There was no compliance, and no gratitude, just a mess of tears and sad, tired bodies on the ground. But also, later—while drinking red wine while laying horizontally on the couch—I thought about how there’s a reason there’s not a single article about children needing to validate their parents’ feelings, because it’s not a thing. Their “validation” is their sheer existence, their hugs, their being unexpectedly curious and sweet, their saying they love you when you’re struggling to keep your shit together, them suddenly complying after an entire morning of not, them saying please when you didn’t ask, them being surprisingly pleasant in the company of others, them getting dressed on their own for the first time. It’s not and will never be them thanking you, verbally, for the Indian food and movie that you thought would entertain them when you were very tired on Friday night. And that is ok.
Recommendations:
Asian Grocery (delivery!): Last week I tried out Say Weee! which has a broad selection of Asian (and Hispanic) groceries by delivery. I loaded up on dried shrimp and gochugaru (korean red pepper flakes), soup dumplings, frozen ramen, and sweet rice flour. I highly recommend this yuzu sparkling juice because yuzu is a superior citrus.

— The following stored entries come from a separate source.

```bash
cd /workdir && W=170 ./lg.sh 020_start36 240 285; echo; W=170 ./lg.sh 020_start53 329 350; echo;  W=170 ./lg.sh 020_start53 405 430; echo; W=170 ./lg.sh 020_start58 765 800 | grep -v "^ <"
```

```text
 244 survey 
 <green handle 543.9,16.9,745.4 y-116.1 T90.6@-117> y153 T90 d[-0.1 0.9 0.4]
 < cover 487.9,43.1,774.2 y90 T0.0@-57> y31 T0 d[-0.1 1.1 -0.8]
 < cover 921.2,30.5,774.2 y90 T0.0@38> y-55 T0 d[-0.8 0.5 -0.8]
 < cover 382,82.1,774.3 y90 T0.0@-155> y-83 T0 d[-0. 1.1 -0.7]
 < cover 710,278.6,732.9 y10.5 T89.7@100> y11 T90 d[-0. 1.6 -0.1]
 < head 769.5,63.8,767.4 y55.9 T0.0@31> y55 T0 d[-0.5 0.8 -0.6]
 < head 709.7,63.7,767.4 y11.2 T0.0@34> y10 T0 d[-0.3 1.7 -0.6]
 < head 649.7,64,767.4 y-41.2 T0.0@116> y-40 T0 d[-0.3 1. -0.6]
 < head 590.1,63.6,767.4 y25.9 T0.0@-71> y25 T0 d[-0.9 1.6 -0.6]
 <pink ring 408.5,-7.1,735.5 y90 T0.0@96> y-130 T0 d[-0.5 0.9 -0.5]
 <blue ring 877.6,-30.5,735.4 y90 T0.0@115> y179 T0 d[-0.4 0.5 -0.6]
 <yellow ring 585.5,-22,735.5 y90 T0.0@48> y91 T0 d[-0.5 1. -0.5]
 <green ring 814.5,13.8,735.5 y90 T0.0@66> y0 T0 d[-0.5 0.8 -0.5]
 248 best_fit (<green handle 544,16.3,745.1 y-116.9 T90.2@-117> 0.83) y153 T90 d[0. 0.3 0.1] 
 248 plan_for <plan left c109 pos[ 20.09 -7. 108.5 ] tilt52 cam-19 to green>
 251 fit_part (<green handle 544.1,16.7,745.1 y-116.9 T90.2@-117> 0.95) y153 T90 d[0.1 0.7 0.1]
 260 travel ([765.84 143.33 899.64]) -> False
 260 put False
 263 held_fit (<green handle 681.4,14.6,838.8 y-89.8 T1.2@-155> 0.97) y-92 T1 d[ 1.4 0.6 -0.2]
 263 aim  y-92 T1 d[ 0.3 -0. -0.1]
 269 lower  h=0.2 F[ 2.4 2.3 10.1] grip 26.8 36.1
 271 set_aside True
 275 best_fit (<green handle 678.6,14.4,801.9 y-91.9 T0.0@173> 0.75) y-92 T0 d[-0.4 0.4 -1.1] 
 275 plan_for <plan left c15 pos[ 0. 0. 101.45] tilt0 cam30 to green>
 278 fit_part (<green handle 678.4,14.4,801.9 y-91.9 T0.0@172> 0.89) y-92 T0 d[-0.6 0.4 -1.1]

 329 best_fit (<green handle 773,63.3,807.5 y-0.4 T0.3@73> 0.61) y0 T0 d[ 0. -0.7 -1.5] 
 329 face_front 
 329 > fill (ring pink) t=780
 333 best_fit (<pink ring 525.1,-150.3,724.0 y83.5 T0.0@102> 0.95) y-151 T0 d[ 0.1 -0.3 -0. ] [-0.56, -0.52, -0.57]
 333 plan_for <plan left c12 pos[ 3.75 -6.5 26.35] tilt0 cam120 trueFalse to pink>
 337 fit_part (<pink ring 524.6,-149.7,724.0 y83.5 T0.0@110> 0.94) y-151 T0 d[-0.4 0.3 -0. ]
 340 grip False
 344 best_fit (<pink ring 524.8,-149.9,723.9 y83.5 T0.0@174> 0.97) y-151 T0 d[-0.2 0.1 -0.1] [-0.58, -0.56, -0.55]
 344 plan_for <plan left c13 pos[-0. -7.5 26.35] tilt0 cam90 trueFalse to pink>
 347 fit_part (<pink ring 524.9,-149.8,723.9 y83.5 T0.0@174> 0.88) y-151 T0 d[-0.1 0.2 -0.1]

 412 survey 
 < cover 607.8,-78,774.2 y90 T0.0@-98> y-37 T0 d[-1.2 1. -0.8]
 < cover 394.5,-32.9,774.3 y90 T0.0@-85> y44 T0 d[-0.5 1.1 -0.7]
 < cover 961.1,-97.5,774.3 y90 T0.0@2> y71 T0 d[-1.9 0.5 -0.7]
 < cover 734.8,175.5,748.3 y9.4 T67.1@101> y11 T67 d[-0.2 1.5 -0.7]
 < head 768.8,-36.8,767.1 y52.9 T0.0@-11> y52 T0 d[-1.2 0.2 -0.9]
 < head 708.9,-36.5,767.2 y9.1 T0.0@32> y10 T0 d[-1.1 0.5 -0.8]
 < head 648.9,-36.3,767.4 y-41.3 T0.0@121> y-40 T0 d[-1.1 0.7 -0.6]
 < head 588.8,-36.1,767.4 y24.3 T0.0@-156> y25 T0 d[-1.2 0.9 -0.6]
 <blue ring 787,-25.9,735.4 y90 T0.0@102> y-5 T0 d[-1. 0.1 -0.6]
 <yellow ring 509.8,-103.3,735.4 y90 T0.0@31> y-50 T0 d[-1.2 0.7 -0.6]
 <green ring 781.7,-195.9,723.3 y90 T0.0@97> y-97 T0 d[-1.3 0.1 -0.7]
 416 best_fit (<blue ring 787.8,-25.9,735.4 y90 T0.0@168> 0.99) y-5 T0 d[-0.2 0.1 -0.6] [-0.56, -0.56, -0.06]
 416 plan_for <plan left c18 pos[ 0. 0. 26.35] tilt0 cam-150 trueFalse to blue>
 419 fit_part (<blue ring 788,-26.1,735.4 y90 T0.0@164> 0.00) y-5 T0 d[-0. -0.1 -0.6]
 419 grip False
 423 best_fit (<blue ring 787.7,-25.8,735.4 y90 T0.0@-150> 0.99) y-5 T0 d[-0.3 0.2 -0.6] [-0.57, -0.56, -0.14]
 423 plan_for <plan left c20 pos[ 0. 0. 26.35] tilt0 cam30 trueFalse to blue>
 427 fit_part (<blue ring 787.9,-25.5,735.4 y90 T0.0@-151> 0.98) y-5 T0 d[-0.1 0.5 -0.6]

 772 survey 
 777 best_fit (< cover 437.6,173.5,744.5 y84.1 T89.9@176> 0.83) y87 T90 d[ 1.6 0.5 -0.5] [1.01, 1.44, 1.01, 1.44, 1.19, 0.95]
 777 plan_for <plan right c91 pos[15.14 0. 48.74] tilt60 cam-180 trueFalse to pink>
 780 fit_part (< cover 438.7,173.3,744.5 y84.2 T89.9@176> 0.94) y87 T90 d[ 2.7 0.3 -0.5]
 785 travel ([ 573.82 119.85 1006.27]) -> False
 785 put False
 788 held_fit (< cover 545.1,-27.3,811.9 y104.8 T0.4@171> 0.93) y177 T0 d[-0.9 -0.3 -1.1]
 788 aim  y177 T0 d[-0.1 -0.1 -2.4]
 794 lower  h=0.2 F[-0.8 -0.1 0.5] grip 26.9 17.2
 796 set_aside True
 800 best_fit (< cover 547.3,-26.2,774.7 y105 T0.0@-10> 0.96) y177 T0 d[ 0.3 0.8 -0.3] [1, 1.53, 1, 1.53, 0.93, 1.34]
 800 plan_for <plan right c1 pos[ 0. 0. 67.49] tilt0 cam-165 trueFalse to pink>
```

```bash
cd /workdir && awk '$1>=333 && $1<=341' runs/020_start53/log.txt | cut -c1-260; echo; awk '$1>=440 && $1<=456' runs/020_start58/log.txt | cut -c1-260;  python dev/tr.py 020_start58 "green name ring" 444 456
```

Cookbooks: Speaking of Korean food, my MIL sent me Eric Kim’s new cookbook Korean American: Food That Tastes Like Home. I’ve always been intimidated to try and recreate the foods I grew up eating, but he makes making kimchi, and inventing your own takes on stews and Korean classics enticing and approachable. I’ve also been cooking a lot from Heidi Swanson’s Super Natural Simple, a gorgeous veggie / seasonal forward book.
Home goods: Slope Home is a beautiful and well-curated small shop on 5th Avenue in Park Slope. I got a mug from Denmark-based ceramicist Julie Damhus and I love it.
Perfect solo lunch: The bento boxes at Acre in Greenpoint. I’m partial to the salmon, but you can’t go wrong.
Some stuff that’s going in the kids’ Easter baskets: These bunny socks, bunny Legos, toothbrushes (I’m a fun mom!), flair tip pens. Can I wean my children off candy?
Circus afternoon: Catch one of the monthly performances of Muse Production’s ABCircque and Play, half performance and half playtime. Terrifying aerials + a ball pit for your kids. Very Bushwick vibes (low key, facial hair, run-down warehouse, etc). Get a delicious beer at Evil Twin Brewing afterwards.
To read: “The Millenial Aesthetic Comes For Your Vacuum Cleaner” (New Yorker) b/c who doesn’t love a take on the millenial aesthetic.
Would love recommendations on other non-candy things to put in Easter baskets/to use for an egg hunt. See you next week!
There are so many fun things to add. I love adding books, bandaids, chalk, sunglasses or other fun accessories, cute erasers, crayons or any crafty type things.
I gave in to candy because my kid LOVES jellybeans and it's the only Easter candy I can stomach. But I also bought him a Megaconstrux Pokemon set (pokeballs = Easter eggs??) and a Minecraft x TreasureX set. I've been dutifully blowing out and eating scrambled eggs all week, in prepping for pysanky (Ukrainian Easter eggs) making this week, something we started last year but seems all the more meaningful this time.
Say Wee is amazing btw. It saved my butt last year. And if they ever start carrying Liziqi products again, don't miss her chili oil noodles!
This describes our evening routines on more than one occasion...and we only have one kid!